Crítica: Traidores (Traitors)

“É hipocrisia amenizar o sofrimento de um povo às custas do sofrimento de outro povo”.

Muito provavelmente a fala mais interessante de toda a série situa o contexto no qual é passada a narrativa da mais nova produção em seis episódios da Netflix. Iniciando-se próximo à conclusão da II Guerra Mundial, acompanhamos as ações de pessoas ligadas aos governos britânico e americano nos primeiros passos daquele conflito de décadas conhecido como “Guerra Fria”. Traidores falará sobre a delicada iniciativa de espionagem para impedir o avanço, em terras capitalistas, do socialismo soviético, pincelando outros conflitos internacionais que se desenvolvem durante esta trama.

Feef Symonds (em atuação segura de Emma Appleton) é uma mulher empoderada que não quer ser dona de casa, muito menos secretária. Dessa forma, ela aceita uma proposta que mexe com sua necessidade de se mostrar forte em um contexto exclusivamente de homens: a guerra. Symonds, a pedido de agentes americanos preocupados com a nova configuração geopolítica mundial, passa a ser espiã de seu próprio governo, certificando-se de que algumas alas dos estadistas britânicos não flertam com as orientações encaminhadas por Stalin no Leste europeu. Seu envolvimento vai se tornando um tanto mais frágil à medida em que suas relações pessoais passam a experimentar certo sentimentalismo.

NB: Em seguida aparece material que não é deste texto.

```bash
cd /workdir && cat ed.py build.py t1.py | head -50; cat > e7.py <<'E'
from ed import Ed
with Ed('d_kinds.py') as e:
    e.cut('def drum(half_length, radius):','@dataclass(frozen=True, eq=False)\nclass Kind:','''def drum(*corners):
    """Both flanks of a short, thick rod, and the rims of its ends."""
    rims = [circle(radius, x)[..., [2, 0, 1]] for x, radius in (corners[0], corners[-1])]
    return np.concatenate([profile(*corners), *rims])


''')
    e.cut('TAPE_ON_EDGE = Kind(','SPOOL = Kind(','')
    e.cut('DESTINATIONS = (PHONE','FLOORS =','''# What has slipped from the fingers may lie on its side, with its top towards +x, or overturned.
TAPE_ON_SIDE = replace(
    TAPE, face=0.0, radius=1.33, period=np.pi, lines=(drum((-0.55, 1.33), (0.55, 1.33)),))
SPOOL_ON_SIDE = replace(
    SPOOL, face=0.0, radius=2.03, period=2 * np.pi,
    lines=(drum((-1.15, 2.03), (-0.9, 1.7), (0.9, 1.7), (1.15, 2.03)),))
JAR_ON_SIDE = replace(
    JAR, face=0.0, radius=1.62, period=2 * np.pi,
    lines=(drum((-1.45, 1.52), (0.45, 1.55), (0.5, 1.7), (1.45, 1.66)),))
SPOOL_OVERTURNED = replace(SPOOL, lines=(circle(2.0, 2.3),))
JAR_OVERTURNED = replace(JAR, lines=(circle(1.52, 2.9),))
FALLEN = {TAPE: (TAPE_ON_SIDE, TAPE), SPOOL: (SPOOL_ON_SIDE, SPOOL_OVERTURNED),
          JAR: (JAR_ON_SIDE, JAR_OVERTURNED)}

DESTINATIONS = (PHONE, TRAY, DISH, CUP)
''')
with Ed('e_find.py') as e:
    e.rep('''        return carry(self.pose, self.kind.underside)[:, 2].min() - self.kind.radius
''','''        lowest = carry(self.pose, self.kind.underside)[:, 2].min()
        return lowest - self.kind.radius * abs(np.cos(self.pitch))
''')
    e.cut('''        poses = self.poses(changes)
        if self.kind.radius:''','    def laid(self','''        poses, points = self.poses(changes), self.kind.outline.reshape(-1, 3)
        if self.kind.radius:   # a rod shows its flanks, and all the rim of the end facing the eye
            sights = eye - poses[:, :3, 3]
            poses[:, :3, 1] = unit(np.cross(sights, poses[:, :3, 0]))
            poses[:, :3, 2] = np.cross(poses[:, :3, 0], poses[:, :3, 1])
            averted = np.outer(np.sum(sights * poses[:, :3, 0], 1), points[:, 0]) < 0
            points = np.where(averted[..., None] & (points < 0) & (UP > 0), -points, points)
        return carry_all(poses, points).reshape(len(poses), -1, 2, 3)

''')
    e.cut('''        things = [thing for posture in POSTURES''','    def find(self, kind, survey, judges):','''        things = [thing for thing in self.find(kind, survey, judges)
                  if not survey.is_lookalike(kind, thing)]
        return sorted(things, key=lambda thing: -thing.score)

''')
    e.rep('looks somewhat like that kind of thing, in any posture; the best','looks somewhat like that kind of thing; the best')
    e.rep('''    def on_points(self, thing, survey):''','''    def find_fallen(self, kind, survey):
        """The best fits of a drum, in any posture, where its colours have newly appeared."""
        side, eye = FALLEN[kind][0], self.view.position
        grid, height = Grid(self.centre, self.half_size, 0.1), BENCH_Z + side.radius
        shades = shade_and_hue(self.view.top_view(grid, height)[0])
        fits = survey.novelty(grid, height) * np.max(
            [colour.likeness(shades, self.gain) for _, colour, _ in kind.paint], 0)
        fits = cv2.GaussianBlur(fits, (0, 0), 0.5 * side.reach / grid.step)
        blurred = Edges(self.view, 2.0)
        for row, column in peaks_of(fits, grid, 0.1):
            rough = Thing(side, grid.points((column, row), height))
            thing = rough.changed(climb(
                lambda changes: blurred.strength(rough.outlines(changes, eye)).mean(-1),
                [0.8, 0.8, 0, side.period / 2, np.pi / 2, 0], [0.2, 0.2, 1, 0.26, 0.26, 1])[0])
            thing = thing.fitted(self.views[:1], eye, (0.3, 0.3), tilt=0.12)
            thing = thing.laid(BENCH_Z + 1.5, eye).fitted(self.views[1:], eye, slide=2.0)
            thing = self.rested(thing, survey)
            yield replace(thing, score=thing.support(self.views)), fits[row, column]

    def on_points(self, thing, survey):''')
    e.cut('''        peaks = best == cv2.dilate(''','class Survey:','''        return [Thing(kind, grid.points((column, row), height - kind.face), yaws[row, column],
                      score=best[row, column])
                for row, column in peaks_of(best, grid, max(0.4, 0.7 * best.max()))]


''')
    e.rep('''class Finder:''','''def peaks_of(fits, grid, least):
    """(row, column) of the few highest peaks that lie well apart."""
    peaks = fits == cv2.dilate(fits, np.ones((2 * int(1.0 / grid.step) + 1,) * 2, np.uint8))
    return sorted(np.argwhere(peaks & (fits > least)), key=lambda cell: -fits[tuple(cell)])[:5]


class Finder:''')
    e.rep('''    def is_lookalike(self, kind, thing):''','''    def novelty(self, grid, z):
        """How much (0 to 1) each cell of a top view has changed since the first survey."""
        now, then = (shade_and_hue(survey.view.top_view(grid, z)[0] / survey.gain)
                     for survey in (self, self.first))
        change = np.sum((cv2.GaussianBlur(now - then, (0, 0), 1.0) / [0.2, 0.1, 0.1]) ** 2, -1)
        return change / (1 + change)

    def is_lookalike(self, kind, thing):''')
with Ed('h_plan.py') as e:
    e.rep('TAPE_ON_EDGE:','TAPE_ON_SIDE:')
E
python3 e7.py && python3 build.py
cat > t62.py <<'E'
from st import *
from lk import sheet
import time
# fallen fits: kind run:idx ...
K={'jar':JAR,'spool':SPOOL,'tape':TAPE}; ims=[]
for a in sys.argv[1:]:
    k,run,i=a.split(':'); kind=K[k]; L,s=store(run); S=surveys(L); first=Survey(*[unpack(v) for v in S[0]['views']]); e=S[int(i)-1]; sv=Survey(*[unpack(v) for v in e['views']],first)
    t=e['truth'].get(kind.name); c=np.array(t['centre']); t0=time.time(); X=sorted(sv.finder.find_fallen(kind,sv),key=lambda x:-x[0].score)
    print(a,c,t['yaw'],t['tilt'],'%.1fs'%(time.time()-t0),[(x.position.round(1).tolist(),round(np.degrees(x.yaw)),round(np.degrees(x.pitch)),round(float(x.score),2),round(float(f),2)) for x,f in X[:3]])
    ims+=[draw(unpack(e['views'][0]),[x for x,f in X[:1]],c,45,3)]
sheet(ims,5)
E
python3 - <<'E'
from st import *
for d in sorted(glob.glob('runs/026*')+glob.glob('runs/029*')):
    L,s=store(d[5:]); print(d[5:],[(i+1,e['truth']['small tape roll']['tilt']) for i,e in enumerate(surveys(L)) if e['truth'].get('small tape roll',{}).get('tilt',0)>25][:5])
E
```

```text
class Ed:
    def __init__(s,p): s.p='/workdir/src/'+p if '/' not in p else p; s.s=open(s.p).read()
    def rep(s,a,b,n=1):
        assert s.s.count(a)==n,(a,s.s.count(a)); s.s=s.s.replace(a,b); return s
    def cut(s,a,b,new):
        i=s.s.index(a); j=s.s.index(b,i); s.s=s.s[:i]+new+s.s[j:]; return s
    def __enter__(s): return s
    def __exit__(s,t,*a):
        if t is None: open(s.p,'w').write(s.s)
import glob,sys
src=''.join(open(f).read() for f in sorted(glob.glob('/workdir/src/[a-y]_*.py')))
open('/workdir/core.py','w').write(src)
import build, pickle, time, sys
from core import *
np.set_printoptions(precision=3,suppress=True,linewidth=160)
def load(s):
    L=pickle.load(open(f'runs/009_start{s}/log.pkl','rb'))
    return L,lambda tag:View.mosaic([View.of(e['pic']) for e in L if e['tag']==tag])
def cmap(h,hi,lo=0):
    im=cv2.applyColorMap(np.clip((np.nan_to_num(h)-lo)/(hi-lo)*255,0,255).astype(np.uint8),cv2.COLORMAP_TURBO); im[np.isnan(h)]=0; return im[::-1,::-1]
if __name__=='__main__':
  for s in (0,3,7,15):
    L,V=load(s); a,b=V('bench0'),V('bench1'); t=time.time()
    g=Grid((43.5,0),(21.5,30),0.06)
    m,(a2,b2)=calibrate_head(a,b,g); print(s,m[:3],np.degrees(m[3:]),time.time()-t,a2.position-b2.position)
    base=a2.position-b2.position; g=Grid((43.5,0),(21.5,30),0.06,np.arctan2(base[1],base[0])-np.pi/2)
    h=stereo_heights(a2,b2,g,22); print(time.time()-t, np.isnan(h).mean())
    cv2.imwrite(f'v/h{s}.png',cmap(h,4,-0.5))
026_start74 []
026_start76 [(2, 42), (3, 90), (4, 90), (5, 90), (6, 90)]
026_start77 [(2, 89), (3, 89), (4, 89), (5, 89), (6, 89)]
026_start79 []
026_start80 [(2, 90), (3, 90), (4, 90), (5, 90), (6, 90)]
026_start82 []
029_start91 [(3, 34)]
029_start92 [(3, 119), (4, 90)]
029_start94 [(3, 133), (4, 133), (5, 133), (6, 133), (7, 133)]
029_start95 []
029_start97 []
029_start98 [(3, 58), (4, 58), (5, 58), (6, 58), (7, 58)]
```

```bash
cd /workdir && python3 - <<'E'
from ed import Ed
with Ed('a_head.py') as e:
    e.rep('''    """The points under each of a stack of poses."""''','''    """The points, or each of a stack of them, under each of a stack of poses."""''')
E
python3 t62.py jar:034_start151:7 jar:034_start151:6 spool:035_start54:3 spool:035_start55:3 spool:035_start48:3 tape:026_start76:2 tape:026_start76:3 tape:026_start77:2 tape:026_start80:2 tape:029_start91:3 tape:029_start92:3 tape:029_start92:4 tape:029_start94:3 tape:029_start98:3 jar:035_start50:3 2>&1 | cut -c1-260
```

A espiã de sua própria casa.

Tem muito tempo que narrativas de espionagem são exploradas, ainda mais neste mesmo contexto histórico específico. De Hitchcock, passando por James Bond, e vindo até o tempo presente, um sem-número de títulos consegue produzir uma realização que, se não é marcante, pelo menos agrada ao público em geral. O tema, por si só, é envolvente. Mas isso não significa seguir uma fórmula ou imaginar que a essência da história é o bastante para carregar o filme. A breve série do streaming nos confirma isto. Por praticamente três episódios – o que resulta em 50% da série – muito pouco acontece, provocando o desinteresse pela trama que não desenvolve na medida em que seria desejável. A própria protagonista não é tão aprofundada de forma a criarmos uma rica relação com ela. Acompanhamos a sua história, porque precisamos seguir com a história e não porque há um desejo de saber o que se sucederá com seus planos e armadilhas.

Para além disso, a riqueza histórica que a série tem em mãos para lapidar sua narrativa é subutilizada. É apenas lá no quarto episódio – quando a fala introdutória deste texto é proferida – que há um uso definitivamente marcante acerca do desenrolar histórico; parece que só ali seu criador percebeu que poderia pegar a História como recurso para tornar sua realização tão mais incrementada, adicionando discussões necessárias, urgentes e pontuais aos subtextos de sua produção. Muito feliz seu roteiro ao colocar em contraponto as necessidades da criação do Estado de Israel, após o maior trauma da Humanidade ter sido testemunhado em pleno território europeu, e as necessidades dos palestinos, que seriam – como bem sabemos – esmagados para que os judeus pudessem ter novamente um território a ser chamado de lar.

Jogo perigoso.

Focando em discussões de gabinete, mostrando o quanto o sofrimento de outrem é mera casualidade quando não se está falando de si próprio, numa ausência completa de um exercício de empatia do homem para com seu igual, a série dá uma acelerada no que deveria ter sido seu objetivo desde o primeiro episódio. Em paralelo, Symonds segue em suas tarefas diárias para tentar descobrir o que pode se esconder debaixo dos narizes britânicos no que diz respeito às “novas” tendências políticas do Velho Mundo. Se, no macrocosmos, nações estão contra nações, no microcosmos as relações pessoais não diferem: “Todo mundo contra todo mundo. Hordas do caos” (Mille Petrozza).

Com muito ao seu dispor para fazer uma obra marcante, Traidores prefere subutilizar o que de tão provocativo e sólido tinha para tanto. Quando decidiu por isso, conseguiu envolver mais seu espectador. O problema é que o acerto pode ter vindo de maneira demorada, trazendo um resultado pouco inspirado ou inspirador. Se você está ainda nos primeiros episódios, talvez valha a pena insistir um pouco. Caso contrário, o ritmo imposto a esta orquestra irá depor contra si própria.